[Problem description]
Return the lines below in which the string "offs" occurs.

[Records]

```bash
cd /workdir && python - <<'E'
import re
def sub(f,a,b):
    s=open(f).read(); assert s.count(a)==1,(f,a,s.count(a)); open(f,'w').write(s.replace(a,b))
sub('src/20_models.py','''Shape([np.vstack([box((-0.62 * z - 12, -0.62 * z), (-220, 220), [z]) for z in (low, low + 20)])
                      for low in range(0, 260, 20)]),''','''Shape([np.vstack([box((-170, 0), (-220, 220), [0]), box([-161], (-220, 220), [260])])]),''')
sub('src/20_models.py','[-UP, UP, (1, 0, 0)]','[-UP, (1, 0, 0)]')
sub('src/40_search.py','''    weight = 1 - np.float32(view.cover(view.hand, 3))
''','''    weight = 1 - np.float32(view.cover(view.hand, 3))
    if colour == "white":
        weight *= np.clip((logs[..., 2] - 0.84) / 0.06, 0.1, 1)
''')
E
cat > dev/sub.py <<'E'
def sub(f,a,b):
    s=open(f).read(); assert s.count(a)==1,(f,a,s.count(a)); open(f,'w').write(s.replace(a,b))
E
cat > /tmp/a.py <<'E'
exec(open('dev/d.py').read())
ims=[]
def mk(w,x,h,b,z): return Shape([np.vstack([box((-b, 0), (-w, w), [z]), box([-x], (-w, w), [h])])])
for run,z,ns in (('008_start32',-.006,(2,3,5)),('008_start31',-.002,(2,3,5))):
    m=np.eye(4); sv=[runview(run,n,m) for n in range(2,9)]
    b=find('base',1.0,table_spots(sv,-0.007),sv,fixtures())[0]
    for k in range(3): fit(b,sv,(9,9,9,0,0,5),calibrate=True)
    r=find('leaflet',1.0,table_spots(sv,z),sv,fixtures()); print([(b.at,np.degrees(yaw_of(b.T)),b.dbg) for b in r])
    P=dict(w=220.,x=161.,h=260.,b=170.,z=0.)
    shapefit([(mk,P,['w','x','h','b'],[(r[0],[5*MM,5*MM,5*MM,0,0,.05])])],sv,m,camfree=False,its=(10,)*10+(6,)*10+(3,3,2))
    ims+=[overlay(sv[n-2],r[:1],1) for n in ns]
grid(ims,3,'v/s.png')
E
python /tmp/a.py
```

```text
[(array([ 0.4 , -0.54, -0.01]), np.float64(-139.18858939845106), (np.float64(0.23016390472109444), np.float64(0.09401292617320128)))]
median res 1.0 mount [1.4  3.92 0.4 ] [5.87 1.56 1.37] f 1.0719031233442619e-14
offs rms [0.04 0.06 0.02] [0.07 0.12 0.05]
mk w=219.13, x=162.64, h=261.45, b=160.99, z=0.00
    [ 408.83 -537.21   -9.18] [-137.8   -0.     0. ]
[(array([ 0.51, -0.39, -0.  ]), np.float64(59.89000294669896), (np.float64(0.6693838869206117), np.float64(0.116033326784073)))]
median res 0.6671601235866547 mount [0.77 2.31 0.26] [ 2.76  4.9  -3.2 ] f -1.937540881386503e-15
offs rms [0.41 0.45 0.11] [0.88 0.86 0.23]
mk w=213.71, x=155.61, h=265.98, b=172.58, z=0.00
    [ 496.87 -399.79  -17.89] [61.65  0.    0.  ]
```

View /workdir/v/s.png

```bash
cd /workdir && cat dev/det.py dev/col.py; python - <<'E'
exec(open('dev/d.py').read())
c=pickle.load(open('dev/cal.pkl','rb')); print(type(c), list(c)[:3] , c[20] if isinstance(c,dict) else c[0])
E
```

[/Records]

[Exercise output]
offs rms [0.04 0.06 0.02] [0.07 0.12 0.05]
offs rms [0.41 0.45 0.11] [0.88 0.86 0.23]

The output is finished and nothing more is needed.